There is no specific rheumatic fever diagnosis test available to diagnose the condition. The range of tests may include:

  • Medical history, including evidence of a previous streptococcal infection
  • Physical exam
  • Swabs of the throat are tested for the presence of Group A Streptococcus bacteria
  • Blood tests to check for “markers” that indicate inflammation
  • Monitoring electrical activity in the heart with an electrocardiogram (ECG)
  • Chest X-rays to check the heart for signs of enlargement and to check the lungs for congestion.

Rheumatic fever treatment

Treatment may include:

  • hospital admission
  • Penicillin, usually given as an intramuscular injection
  • aspirin course
  • Corticosteroids (cortisone), if the arthritis is severe or if there is carditis (inflammation of the heart)
  • Long-term antibiotic treatment, which may include monthly injections of penicillin, for up to five years (which helps reduce the risk of rheumatic heart disease)
  • In the case of rheumatic heart disease, treatment with a cardiac catheter or surgery to repair damaged heart valves may be necessary.


With timely and adequate medical care, the long-term prospects are excellent. However, having this condition once does not provide immunity against a recurrence. It is important for the person to seek immediate medical attention for any future strep throat. Currently, there is no vaccine for rheumatic fever, but scientists are working towards finding a suitable solution against Streptococcus. A vaccine that prevents streptococcal infections would also be expected to prevent the condition as well as rheumatic heart disease.


Who is most susceptible to rheumatic fever?

Rheumatic fever can affect anyone, but it is more common in school-age children (5 to 15 years old). Adults and Children younger than three years of age are not likely to get rheumatic fever. When large groups of people get together, infectious diseases, such as group A strep, tend to spread.

What happens if rheumatic fever is not treated?

Untreated rheumatic fever can cause chronic heart damage (called rheumatic heart disease). The valves between the heart’s chambers become weak due to rheumatic heart disease.

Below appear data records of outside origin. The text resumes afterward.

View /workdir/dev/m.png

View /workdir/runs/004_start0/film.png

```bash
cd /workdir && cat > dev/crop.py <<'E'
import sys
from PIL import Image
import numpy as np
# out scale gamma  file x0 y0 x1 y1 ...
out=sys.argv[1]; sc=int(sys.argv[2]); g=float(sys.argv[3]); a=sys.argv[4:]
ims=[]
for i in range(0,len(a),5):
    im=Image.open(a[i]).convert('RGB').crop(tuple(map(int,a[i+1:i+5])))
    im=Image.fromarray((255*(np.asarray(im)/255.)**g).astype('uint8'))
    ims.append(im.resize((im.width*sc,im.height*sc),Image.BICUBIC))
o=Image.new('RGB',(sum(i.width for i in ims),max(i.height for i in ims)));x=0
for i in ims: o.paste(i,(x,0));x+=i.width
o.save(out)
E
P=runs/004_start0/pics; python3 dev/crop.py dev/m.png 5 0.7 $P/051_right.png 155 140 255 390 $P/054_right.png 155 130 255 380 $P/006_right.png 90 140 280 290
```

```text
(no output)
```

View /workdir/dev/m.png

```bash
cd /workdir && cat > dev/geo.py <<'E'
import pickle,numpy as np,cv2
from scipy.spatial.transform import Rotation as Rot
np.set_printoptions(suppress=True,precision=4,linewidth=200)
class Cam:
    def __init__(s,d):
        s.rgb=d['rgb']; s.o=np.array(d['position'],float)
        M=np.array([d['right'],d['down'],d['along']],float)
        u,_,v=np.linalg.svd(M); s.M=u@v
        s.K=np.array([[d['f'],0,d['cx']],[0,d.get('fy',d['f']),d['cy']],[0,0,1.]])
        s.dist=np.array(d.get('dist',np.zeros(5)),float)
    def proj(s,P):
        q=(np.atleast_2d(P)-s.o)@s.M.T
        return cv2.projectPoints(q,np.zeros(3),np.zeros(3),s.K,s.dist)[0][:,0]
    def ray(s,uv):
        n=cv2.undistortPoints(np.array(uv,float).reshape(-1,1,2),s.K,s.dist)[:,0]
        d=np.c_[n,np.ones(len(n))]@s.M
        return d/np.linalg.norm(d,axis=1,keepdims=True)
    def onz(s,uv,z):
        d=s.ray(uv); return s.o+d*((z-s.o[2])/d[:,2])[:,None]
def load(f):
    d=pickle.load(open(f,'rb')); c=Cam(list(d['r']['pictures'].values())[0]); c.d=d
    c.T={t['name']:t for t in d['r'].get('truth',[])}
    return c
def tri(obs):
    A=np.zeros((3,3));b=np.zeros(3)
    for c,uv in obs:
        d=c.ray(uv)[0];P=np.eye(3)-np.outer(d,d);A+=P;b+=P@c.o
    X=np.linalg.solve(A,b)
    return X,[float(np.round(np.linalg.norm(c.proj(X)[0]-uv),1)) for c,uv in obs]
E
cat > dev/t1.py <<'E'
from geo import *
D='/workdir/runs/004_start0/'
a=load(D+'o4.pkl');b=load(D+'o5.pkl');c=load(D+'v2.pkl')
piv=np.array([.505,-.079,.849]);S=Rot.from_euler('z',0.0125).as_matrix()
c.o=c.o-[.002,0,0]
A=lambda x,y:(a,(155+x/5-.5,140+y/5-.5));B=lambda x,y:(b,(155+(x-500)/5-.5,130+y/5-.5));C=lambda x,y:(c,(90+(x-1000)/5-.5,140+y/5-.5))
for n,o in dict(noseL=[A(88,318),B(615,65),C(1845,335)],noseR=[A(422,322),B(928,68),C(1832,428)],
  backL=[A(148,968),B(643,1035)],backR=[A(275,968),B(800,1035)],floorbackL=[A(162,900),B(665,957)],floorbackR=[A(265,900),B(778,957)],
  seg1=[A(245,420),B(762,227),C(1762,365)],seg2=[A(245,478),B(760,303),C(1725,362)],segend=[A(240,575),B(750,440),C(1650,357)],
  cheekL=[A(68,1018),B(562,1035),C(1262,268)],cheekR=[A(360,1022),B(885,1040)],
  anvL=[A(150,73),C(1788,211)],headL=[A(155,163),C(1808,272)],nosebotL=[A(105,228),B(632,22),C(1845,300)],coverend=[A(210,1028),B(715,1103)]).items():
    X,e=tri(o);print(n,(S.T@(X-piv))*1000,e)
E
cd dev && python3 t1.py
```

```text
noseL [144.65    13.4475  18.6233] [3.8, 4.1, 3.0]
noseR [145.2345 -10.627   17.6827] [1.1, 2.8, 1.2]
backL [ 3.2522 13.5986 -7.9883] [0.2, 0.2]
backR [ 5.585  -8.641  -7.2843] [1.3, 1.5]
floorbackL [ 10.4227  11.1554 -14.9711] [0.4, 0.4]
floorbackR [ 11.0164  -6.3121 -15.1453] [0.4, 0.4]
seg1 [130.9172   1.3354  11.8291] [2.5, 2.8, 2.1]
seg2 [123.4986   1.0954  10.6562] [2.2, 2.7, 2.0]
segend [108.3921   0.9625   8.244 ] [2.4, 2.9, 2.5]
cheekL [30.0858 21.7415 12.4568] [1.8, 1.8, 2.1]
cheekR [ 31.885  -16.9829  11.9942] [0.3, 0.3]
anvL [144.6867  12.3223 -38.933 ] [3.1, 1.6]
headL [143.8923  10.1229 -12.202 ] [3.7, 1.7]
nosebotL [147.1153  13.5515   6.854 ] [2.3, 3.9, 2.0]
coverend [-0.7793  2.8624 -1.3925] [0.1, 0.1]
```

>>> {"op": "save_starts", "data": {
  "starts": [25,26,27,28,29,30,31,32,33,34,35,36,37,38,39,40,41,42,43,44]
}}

Heart surgery is sometimes required to treat severe rheumatic heart disease.

Is rheumatic fever curable?

Rheumatic fever treatment aims to destroy remaining group A streptococcal bacteria, reduce symptoms, control inflammation, and prevent recurrence.

Is it possible to have rheumatic fever without knowing it?

In many cases, the symptoms of rheumatic fever are so mild that you’re not even aware of it. Fever, Painful and tender joints, mostly in the ankles, knees, elbows, and wrists are some of the symptoms of rheumatic fever.